Houston
Academy is an institution that prides itself on its fine teaching, and
certainly this pride is well deserved. As
I told the teachers at our opening faculty meeting, I believe that teaching is
the most noble of professions. For
relatively little pay, they work every day to make this world a better place. Moreover, for every CEO, star athlete, congressman, musician, doctor, or lawyer out
there, there were one or more great teachers who were instrumental in making
them who they are.
The
older I get and the more experience in education I have, the more I appreciate
the fine education I received at Miami University in Oxford, Ohio and in my
graduate studies. A great number of educators influenced me profoundly. My high
school football and wrestling coach, Bob Cloy, taught me tenacity, resiliency,
AND that a great coach SHOULD also be a great classroom teacher. My high school
French teacher, Susan Kokoszka, taught me to revel in a culture that was not my
own and that uncompromisingly high standards yield incredible results. In my
undergraduate and graduate education, I was exposed to some incredible minds:
Dan Franklin, Mynra Gantner, Art Casciato, Steven Bauer, Jack Kirby, and Ryan
Barilleaux, to name a few. However, if I
had to pick one teacher to honor as having the most profound influence on my
life, it would have to be my undergraduate history and American studies
professor, Elliot Gorn.
As
a teacher and a student, I have observed that effective educators can take a
variety of forms. I have learned a great
deal from teachers with disparate methods and demeanors. “Elliot,” as he instructed us to call him,
had a rare combination of intellectualism and informality that enabled him to
impart a great deal, while creating one of the most comfortable learning environments
I have ever encountered. As I got to
know him, I was awestruck by his scholarship.
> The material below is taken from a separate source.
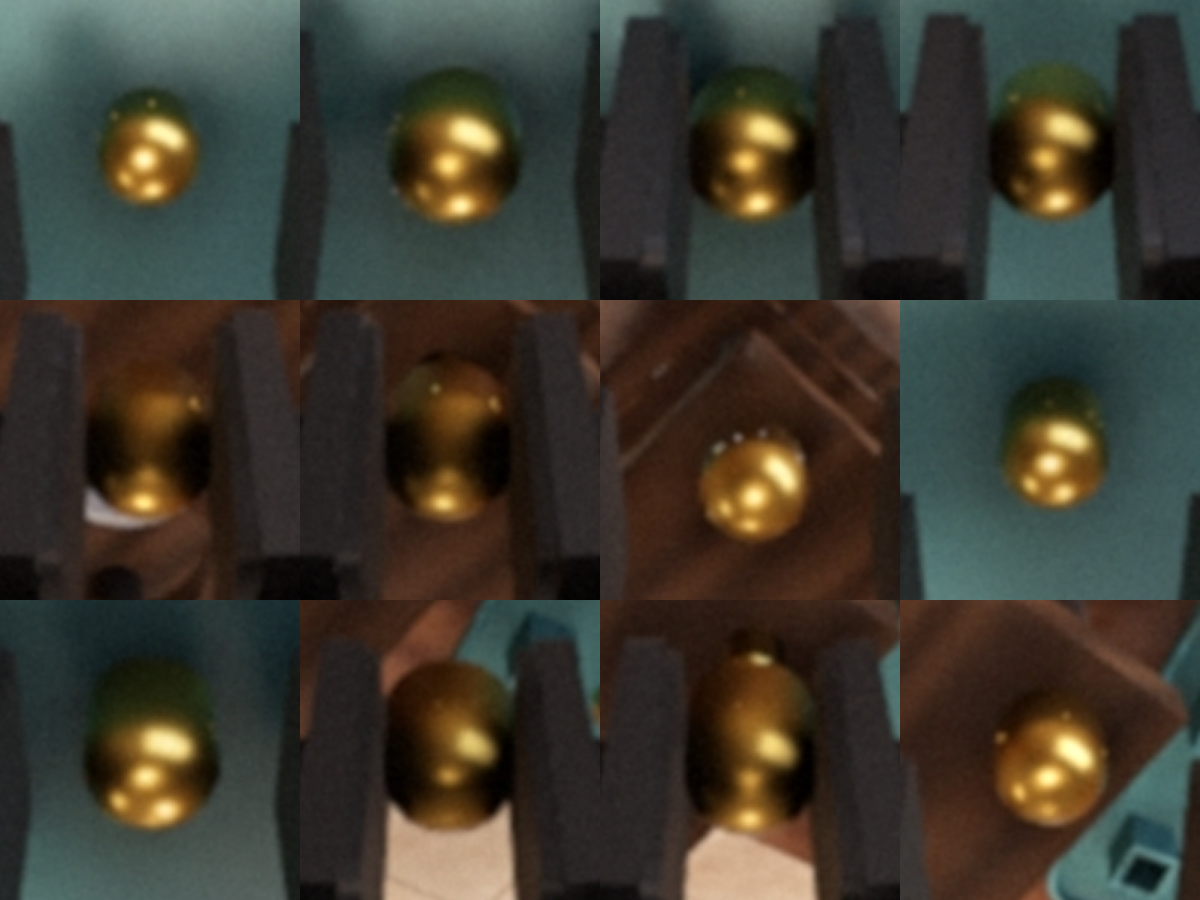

Yet, Elliot never pretended to know all the answers. Instead, he always found the questions that
forced me to think conceptually. In
Elliot’s class, I learned how to make abstract connections relative to complex
social phenomenon. Importantly, though,
Elliot never let us forget that society and history deal with real people with real lives, who face real
issues.
I
won’t go so far as to say that Elliot taught me how to be a scholar, because I
did not really learn that until graduate school, but what he did teach me was
how to think like a scholar. In
Elliot’s class learning, for me, became both a pleasure and an obligation. I genuinely enjoyed the readings, the class
discussions, etc. However, he engendered
the kind of personal loyalty that made me determined not to disappoint him in
any writing or work I did. Elliot took
my work and my thinking seriously. This
gave me confidence. Consequently, I pushed
myself to intellectual limits I had not previously discovered. I came to recognize that education is not a
product; education is a struggle. I do
not mean this in a pejorative sense, but in the sense that education is a
process of disclosure that is not and
should not be easy. I learned that there is much greater
satisfaction in unearthing something difficult than in repeating something
tired. I look back on some of my early
work in his class, and I think it would have been very easy to mock my clichés,
but somehow he taught me to reject them without making me feel like an
idiot.
Nonetheless,
my struggle in his classes and my success in his classes helped me decide that
I loved learning and loved teaching enough to make learning and teaching my career.
As a teacher, I have incessantly worked to give my students the sense of
excitement at intellectual development that I found in Elliot Gorn’s class.
The
excitement and enthusiasm of a new school year always causes me to reflect on
what teachers like Elliot Gorn gave to me and countless other students in his
care. Noting that no one has been
inclined to respond to my blog, I would invite the HA community and readers of
this blog to share their story of a teacher/coach who inspired them and shaped
them. Please comment below!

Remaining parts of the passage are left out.